FAQs

Donating life insurance as a charitable contribution can be a meaningful way to support causes, such as helping Bnei Torah whose incomes are below a certain threshold. To make this donation eligible for a tax deduction, there are several steps you can follow:

1. Choose the Right Charity:

You can donate to Home Safe Home, a registered 501(c)(3) organization, or any other qualified nonprofit.
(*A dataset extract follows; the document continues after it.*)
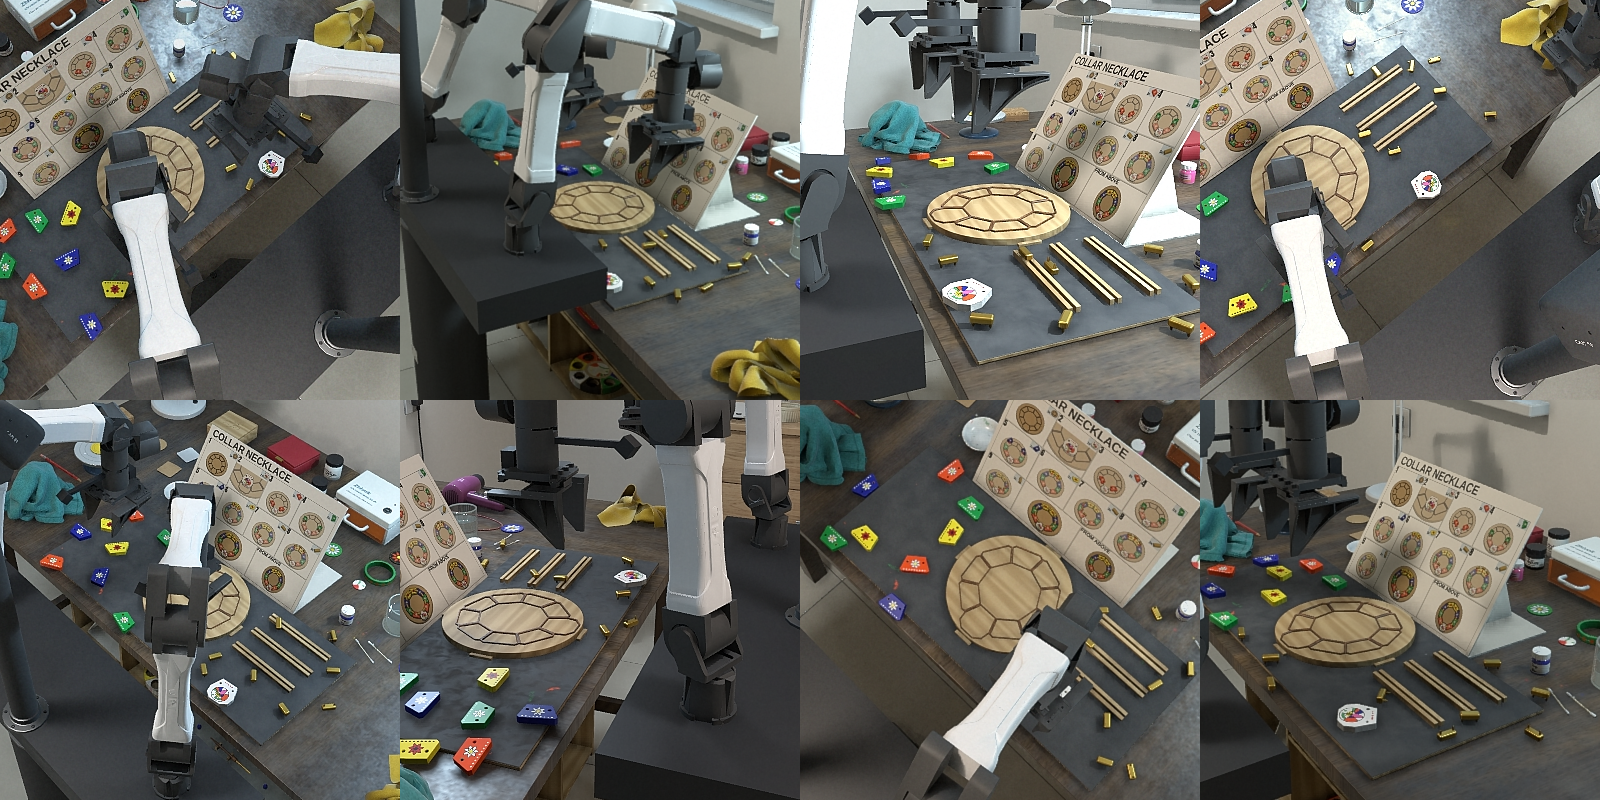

The charity must be recognized by the IRS as tax-exempt, ensuring that your donation is eligible for a deduction.

2. Donate an Existing Life Insurance Policy:

  • You can transfer ownership of an existing life insurance policy to the charity.
  • The charity becomes both the owner and beneficiary of the policy.
  • The premiums you’ve already paid can be tax-deductible, and if you continue to pay future premiums, those payments are also deductible.

3. Purchase a New Life Insurance Policy:

  • You can donate funds to the charity to purchase a new life insurance policy for eligible Bnei Torah (those who fall below the income threshold).
  • The charity must be the owner and beneficiary of the policy.
  • The premiums paid by the charity (using your donation) are not deductible by the charity, but your initial contribution is.

4. Designate the Charity as a Beneficiary:

  • Instead of transferring ownership, you can simply name the charity as the beneficiary of your policy.
  • This will not offer an immediate tax deduction, but it ensures that the charity receives the proceeds upon your passing.

5. Document the Donation:

To ensure the donation qualifies for a tax deduction:

  • Get a written acknowledgment from the charity confirming the donation.
  • You’ll also need to file Form 8283 if the donation’s value exceeds $5,000.

Consult with Legal and Tax Professionals:

To ensure everything is handled correctly, consult with a tax advisor or attorney who specializes in charitable donations and life insurance. They can help maximize your deductions and ensure compliance with IRS rules.